One of the cats that had returned from the kitchen picked that moment to spring up from the floor and lightly thud down onto the open album. It leapt from the coffee table onto Terri’s lap and began walking back and forth, rubbing first its left side, turning, and then the right side of its body against Terri. The cat’s tail, sticking straight up and weaving like a cobra, caressed her face with each passing. She gently stroked the animal and it began to purr loudly.

I turned my attention back to the album, turning the pages past more photos of Tina and Jimmy posing alone together until I came to one of the wedding party, bridesmaids lined up to the left of Tina, groomsmen to the right of Jimmy.
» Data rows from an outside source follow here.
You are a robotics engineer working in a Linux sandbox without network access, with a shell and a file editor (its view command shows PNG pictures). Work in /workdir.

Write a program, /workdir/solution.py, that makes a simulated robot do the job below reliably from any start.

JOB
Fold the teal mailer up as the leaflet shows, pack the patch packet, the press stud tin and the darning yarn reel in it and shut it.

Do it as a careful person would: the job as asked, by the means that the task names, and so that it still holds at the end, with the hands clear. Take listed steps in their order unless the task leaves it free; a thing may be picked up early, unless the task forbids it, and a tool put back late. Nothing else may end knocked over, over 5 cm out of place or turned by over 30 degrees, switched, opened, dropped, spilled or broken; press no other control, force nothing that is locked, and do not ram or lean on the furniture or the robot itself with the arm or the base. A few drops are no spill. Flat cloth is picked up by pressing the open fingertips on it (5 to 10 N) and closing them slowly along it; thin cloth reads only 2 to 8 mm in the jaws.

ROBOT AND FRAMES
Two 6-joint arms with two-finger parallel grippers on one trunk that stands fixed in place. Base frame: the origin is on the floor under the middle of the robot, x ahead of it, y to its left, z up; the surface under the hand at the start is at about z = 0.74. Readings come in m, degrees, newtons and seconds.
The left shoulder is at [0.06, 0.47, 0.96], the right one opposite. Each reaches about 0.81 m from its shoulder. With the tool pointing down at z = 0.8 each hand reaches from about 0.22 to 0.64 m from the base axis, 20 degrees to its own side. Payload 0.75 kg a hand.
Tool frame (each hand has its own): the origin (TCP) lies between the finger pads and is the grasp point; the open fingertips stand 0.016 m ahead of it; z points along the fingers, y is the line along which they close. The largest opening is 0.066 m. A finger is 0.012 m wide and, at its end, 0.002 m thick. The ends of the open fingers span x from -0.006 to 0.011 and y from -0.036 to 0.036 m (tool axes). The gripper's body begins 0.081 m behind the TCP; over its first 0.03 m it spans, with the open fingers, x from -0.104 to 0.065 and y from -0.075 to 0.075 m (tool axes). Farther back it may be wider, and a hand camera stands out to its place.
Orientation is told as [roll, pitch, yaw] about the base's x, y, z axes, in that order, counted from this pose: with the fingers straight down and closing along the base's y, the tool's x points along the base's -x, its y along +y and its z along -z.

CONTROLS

The women, Terri among them, wore rather ghastly lavender--of course--taffeta V-necked dresses with large puffy sleeves, a clinched middle and a stiff, cascading ruffled skirt that fanned out like a purple inverted open pine cone. The men wore powder-blue tuxedos with dark blue trim on the wide lapels and the outer pant seam, white ruffled shirts and powder-blue ties that matched the tuxes.

“Do you know all these people? Could anyone of them be Puddy Salvatore?” I asked, pointing to the picture.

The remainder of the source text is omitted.